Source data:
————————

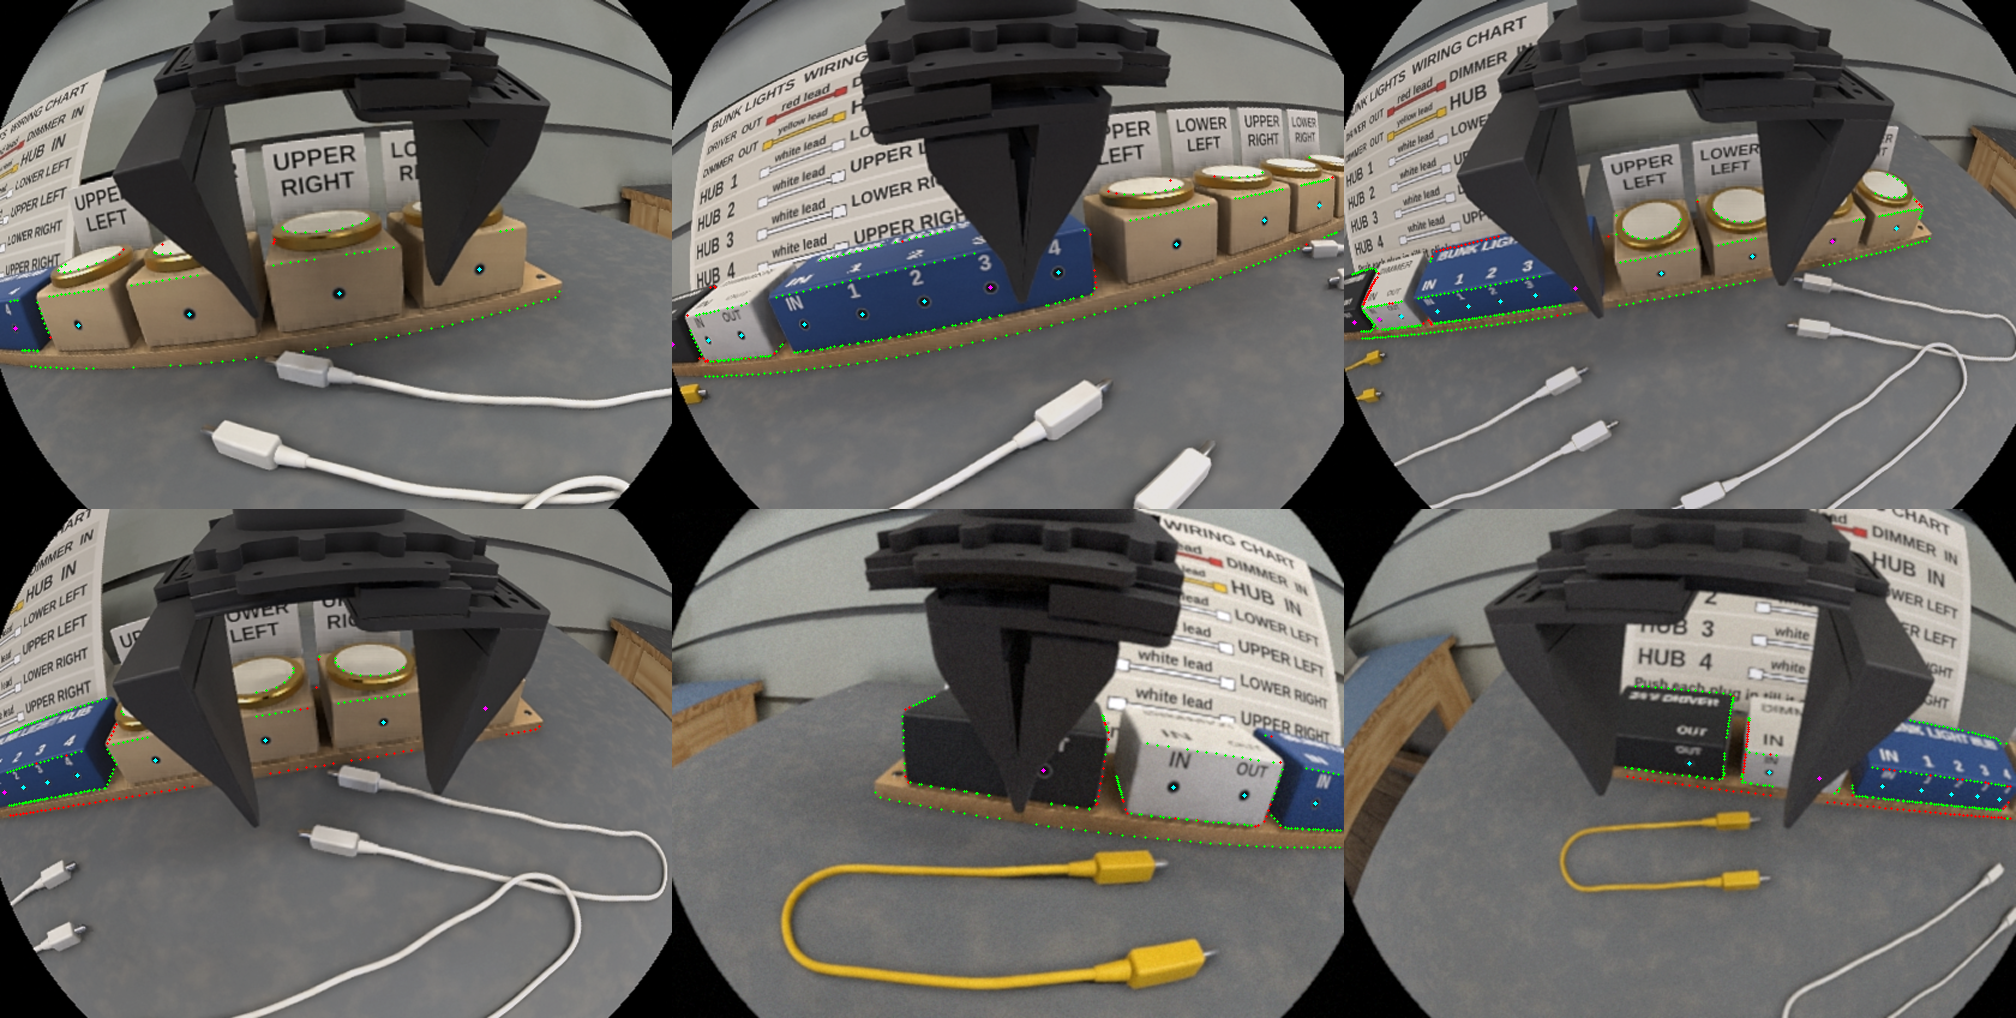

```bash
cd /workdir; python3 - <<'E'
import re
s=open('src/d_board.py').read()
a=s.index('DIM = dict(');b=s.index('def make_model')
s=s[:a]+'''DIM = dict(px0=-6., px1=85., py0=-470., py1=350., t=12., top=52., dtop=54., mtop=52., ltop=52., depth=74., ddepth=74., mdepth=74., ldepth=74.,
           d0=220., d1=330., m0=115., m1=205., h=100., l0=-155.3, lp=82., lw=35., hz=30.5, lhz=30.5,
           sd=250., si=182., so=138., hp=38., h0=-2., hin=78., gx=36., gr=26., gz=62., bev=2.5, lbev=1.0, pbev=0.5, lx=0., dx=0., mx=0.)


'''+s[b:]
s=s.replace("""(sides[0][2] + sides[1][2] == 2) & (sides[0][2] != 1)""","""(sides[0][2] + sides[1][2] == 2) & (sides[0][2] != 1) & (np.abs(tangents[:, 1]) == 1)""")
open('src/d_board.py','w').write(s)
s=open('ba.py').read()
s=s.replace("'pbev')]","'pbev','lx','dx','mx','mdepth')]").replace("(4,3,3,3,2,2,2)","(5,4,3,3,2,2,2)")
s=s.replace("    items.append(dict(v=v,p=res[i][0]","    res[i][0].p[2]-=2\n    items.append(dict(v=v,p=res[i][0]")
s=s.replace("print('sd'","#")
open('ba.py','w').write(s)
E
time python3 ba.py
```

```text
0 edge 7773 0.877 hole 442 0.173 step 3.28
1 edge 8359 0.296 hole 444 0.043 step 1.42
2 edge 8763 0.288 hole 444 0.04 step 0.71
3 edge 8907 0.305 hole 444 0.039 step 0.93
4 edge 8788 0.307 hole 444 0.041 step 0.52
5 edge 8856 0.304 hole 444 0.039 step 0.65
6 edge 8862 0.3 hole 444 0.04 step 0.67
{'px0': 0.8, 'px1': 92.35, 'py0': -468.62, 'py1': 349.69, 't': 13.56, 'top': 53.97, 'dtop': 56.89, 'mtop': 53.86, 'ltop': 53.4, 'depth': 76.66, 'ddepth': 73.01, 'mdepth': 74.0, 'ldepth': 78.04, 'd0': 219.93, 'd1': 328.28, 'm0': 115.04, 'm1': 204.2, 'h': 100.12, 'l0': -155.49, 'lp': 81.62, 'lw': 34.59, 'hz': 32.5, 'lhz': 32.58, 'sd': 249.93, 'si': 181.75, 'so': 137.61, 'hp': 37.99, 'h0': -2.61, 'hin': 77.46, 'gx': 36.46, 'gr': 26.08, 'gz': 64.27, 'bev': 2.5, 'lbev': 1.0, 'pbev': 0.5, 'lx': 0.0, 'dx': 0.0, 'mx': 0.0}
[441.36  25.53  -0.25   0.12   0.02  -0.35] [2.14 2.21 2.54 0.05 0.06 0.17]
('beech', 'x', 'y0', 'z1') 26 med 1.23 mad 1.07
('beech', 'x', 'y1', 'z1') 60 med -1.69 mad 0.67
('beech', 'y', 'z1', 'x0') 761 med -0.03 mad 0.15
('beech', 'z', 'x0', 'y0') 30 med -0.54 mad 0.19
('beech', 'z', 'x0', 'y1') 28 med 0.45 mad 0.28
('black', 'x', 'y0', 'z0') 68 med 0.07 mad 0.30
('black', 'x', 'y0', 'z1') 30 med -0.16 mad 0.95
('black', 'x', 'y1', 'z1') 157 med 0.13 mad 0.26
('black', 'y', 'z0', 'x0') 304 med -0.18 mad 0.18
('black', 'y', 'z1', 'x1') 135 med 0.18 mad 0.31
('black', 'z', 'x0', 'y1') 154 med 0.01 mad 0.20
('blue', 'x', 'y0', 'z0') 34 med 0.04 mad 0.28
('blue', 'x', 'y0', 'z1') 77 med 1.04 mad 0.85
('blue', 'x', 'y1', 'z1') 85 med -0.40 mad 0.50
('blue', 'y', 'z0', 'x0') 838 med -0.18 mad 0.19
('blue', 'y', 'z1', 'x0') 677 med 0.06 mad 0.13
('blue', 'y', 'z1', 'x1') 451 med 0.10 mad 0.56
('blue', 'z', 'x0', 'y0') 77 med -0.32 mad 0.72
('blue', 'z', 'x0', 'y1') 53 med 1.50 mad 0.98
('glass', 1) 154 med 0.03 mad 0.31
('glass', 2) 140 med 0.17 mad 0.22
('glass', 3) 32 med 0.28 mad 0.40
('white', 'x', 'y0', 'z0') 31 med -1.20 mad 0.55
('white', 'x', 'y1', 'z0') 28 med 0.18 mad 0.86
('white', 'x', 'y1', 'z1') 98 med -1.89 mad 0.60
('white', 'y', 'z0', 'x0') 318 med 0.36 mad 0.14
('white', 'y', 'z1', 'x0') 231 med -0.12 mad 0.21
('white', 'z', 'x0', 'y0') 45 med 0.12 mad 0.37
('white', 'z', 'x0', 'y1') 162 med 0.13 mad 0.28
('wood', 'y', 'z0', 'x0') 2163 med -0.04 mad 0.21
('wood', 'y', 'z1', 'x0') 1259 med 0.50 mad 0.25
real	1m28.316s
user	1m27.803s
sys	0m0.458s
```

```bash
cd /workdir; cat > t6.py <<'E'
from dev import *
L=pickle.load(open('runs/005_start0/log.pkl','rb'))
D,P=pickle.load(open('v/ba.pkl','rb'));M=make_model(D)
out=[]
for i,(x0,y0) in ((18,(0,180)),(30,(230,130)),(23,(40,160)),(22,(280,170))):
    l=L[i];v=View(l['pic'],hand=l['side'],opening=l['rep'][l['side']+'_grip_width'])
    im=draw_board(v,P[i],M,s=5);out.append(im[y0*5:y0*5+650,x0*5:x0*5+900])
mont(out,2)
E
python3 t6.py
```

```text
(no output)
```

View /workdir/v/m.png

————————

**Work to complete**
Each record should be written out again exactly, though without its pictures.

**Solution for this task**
```bash
cd /workdir; python3 - <<'E'
import re
s=open('src/d_board.py').read()
a=s.index('DIM = dict(');b=s.index('def make_model')
s=s[:a]+'''DIM = dict(px0=-6., px1=85., py0=-470., py1=350., t=12., top=52., dtop=54., mtop=52., ltop=52., depth=74., ddepth=74., mdepth=74., ldepth=74.,
           d0=220., d1=330., m0=115., m1=205., h=100., l0=-155.3, lp=82., lw=35., hz=30.5, lhz=30.5,
           sd=250., si=182., so=138., hp=38., h0=-2., hin=78., gx=36., gr=26., gz=62., bev=2.5, lbev=1.0, pbev=0.5, lx=0., dx=0., mx=0.)


'''+s[b:]
s=s.replace("""(sides[0][2] + sides[1][2] == 2) & (sides[0][2] != 1)""","""(sides[0][2] + sides[1][2] == 2) & (sides[0][2] != 1) & (np.abs(tangents[:, 1]) == 1)""")
open('src/d_board.py','w').write(s)
s=open('ba.py').read()
s=s.replace("'pbev')]","'pbev','lx','dx','mx','mdepth')]").replace("(4,3,3,3,2,2,2)","(5,4,3,3,2,2,2)")
s=s.replace("    items.append(dict(v=v,p=res[i][0]","    res[i][0].p[2]-=2\n    items.append(dict(v=v,p=res[i][0]")
s=s.replace("print('sd'","#")
open('ba.py','w').write(s)
E
time python3 ba.py
```

```text
0 edge 7773 0.877 hole 442 0.173 step 3.28
1 edge 8359 0.296 hole 444 0.043 step 1.42
2 edge 8763 0.288 hole 444 0.04 step 0.71
3 edge 8907 0.305 hole 444 0.039 step 0.93
4 edge 8788 0.307 hole 444 0.041 step 0.52
5 edge 8856 0.304 hole 444 0.039 step 0.65
6 edge 8862 0.3 hole 444 0.04 step 0.67
{'px0': 0.8, 'px1': 92.35, 'py0': -468.62, 'py1': 349.69, 't': 13.56, 'top': 53.97, 'dtop': 56.89, 'mtop': 53.86, 'ltop': 53.4, 'depth': 76.66, 'ddepth': 73.01, 'mdepth': 74.0, 'ldepth': 78.04, 'd0': 219.93, 'd1': 328.28, 'm0': 115.04, 'm1': 204.2, 'h': 100.12, 'l0': -155.49, 'lp': 81.62, 'lw': 34.59, 'hz': 32.5, 'lhz': 32.58, 'sd': 249.93, 'si': 181.75, 'so': 137.61, 'hp': 37.99, 'h0': -2.61, 'hin': 77.46, 'gx': 36.46, 'gr': 26.08, 'gz': 64.27, 'bev': 2.5, 'lbev': 1.0, 'pbev': 0.5, 'lx': 0.0, 'dx': 0.0, 'mx': 0.0}
[441.36  25.53  -0.25   0.12   0.02  -0.35] [2.14 2.21 2.54 0.05 0.06 0.17]
('beech', 'x', 'y0', 'z1') 26 med 1.23 mad 1.07
('beech', 'x', 'y1', 'z1') 60 med -1.69 mad 0.67
('beech', 'y', 'z1', 'x0') 761 med -0.03 mad 0.15
('beech', 'z', 'x0', 'y0') 30 med -0.54 mad 0.19
('beech', 'z', 'x0', 'y1') 28 med 0.45 mad 0.28
('black', 'x', 'y0', 'z0') 68 med 0.07 mad 0.30
('black', 'x', 'y0', 'z1') 30 med -0.16 mad 0.95
('black', 'x', 'y1', 'z1') 157 med 0.13 mad 0.26
('black', 'y', 'z0', 'x0') 304 med -0.18 mad 0.18
('black', 'y', 'z1', 'x1') 135 med 0.18 mad 0.31
('black', 'z', 'x0', 'y1') 154 med 0.01 mad 0.20
('blue', 'x', 'y0', 'z0') 34 med 0.04 mad 0.28
('blue', 'x', 'y0', 'z1') 77 med 1.04 mad 0.85
('blue', 'x', 'y1', 'z1') 85 med -0.40 mad 0.50
('blue', 'y', 'z0', 'x0') 838 med -0.18 mad 0.19
('blue', 'y', 'z1', 'x0') 677 med 0.06 mad 0.13
('blue', 'y', 'z1', 'x1') 451 med 0.10 mad 0.56
('blue', 'z', 'x0', 'y0') 77 med -0.32 mad 0.72
('blue', 'z', 'x0', 'y1') 53 med 1.50 mad 0.98
('glass', 1) 154 med 0.03 mad 0.31
('glass', 2) 140 med 0.17 mad 0.22
('glass', 3) 32 med 0.28 mad 0.40
('white', 'x', 'y0', 'z0') 31 med -1.20 mad 0.55
('white', 'x', 'y1', 'z0') 28 med 0.18 mad 0.86
('white', 'x', 'y1', 'z1') 98 med -1.89 mad 0.60
('white', 'y', 'z0', 'x0') 318 med 0.36 mad 0.14
('white', 'y', 'z1', 'x0') 231 med -0.12 mad 0.21
('white', 'z', 'x0', 'y0') 45 med 0.12 mad 0.37
('white', 'z', 'x0', 'y1') 162 med 0.13 mad 0.28
('wood', 'y', 'z0', 'x0') 2163 med -0.04 mad 0.21
('wood', 'y', 'z1', 'x0') 1259 med 0.50 mad 0.25
real	1m28.316s
user	1m27.803s
sys	0m0.458s
```

```bash
cd /workdir; cat > t6.py <<'E'
from dev import *
L=pickle.load(open('runs/005_start0/log.pkl','rb'))
D,P=pickle.load(open('v/ba.pkl','rb'));M=make_model(D)
out=[]
for i,(x0,y0) in ((18,(0,180)),(30,(230,130)),(23,(40,160)),(22,(280,170))):
    l=L[i];v=View(l['pic'],hand=l['side'],opening=l['rep'][l['side']+'_grip_width'])
    im=draw_board(v,P[i],M,s=5);out.append(im[y0*5:y0*5+650,x0*5:x0*5+900])
mont(out,2)
E
python3 t6.py
```

```text
(no output)
```

View /workdir/v/m.png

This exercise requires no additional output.